喬心唯原本想找個地方躲雨。但進了小區就沒有躲雨的地方。“啊怎麽辦。這麽大的雨沒地方躲。”

“到了到了。就前面。第二個門。”蕭天愛往前指着。找躲雨的地方還不如直接回家。

“好。做好啊。”喬心唯深吸一口氣。擦了一把眼睛。然後一路推到了目的地。“哎呀我去。鞋都濕了。”她踩了一踩。鞋子“噗吱噗吱”地響着。一踩一個水印。頭發袖子褲管都在滴水。渾身沒有一處是幹的。

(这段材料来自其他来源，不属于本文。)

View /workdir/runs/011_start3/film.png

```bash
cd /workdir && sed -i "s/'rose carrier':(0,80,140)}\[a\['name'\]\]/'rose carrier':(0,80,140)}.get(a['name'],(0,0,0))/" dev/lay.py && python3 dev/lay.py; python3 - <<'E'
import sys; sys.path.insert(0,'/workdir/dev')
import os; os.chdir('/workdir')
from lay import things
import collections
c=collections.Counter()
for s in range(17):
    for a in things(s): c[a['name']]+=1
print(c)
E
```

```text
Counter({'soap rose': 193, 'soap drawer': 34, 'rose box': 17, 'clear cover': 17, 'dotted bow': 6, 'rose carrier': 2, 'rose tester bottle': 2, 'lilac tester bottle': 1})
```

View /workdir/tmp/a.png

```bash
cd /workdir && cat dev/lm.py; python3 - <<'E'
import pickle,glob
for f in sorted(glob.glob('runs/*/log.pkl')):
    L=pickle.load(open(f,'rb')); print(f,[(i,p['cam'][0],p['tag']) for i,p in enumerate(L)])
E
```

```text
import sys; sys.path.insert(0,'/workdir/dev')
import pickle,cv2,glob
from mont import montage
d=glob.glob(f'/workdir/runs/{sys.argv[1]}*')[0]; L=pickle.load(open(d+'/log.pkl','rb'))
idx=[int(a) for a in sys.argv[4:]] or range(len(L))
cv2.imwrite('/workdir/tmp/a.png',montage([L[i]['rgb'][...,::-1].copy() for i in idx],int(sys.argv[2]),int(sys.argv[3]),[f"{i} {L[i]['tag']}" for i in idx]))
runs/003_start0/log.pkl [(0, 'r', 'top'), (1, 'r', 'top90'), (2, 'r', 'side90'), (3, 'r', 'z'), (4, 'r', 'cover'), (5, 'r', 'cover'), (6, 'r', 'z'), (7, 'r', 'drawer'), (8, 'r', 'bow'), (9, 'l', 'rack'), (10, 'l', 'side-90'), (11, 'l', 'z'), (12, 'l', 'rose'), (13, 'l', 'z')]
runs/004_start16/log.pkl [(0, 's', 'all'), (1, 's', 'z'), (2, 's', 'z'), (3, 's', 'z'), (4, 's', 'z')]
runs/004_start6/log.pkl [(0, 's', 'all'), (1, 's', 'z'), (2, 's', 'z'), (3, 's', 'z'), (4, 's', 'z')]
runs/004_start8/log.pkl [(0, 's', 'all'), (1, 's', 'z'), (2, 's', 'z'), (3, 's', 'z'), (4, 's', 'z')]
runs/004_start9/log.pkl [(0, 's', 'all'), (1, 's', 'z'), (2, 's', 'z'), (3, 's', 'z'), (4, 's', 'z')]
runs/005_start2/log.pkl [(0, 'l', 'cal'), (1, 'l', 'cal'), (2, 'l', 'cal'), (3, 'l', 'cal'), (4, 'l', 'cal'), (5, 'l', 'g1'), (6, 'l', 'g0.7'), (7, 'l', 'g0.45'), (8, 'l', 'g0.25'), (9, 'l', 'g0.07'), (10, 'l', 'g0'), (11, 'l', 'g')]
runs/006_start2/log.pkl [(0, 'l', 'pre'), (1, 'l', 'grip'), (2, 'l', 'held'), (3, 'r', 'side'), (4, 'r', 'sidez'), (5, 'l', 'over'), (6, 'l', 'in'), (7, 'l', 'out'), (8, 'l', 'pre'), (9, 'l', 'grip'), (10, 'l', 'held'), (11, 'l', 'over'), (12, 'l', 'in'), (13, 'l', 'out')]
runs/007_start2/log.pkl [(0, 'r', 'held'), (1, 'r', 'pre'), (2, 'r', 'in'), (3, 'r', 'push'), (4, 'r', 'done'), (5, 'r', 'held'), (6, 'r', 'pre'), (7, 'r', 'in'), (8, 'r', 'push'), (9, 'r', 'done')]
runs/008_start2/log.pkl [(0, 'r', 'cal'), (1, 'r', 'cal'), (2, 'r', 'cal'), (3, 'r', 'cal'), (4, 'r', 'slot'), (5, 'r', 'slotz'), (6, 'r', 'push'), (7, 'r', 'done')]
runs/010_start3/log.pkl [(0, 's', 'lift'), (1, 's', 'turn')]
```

蕭天愛也是。裝橙子的購物袋裏也全是水。拎起袋子一掂。足足多了兩斤。

兩人互相看看對方。不約而同地笑了出來。

“這雨一時半會也停不了。上去洗個澡換身衣服吧。”

這下輪到喬心唯猶豫了。“這……不太好吧。”

“今天多虧了你。要不是你。我肯定還在外面淋着雨。別不好意思。我上面又沒男人。”

喬心唯看了看她。她從容地說着笑的樣子。好像不是裝的。“那好吧。打擾了。”

進了門。喬心唯愣了一下。去除窗簾布藝這些軟裝修。這房子裏面的裝修跟她和江浩現在住的房子的裝修相差不大。雖然房子的結構和面積不同。但卻是同一種風格。從牆面的塗料到隔斷牆的镂空雕刻。從地面的瓷磚到開放式廚房的設計。這裏就是他們現在住着的房子的縮小版。歐式的格調一模一樣。

正發着呆。蕭天愛從房間裏出來了。手裏拿着一套幹淨的居家裝。“你去洗手間洗個澡換上這個吧。別嫌棄。我這也沒有其他的。”

“那你呢。需要幫忙嗎。”

“不用。我去主卧的衛生間換。反正這已經一路水了。快點吧。不然會着涼。”

“哦……”她的視線忽然定格在陽臺上。高高地晾衣杆上竟然挂着一件軍綠色的襯衫。以及……咳咳。男人的內褲。她第一時間就與江浩的內褲作了對比。是江浩的嗎。不是嗎。

蕭天愛看到她的眼神。笑了笑說:“那不是江浩的。前幾天小區裏面鬧賊。那是我新買來挂着做樣子吓外面的賊的。不然我一個人住着會害怕。”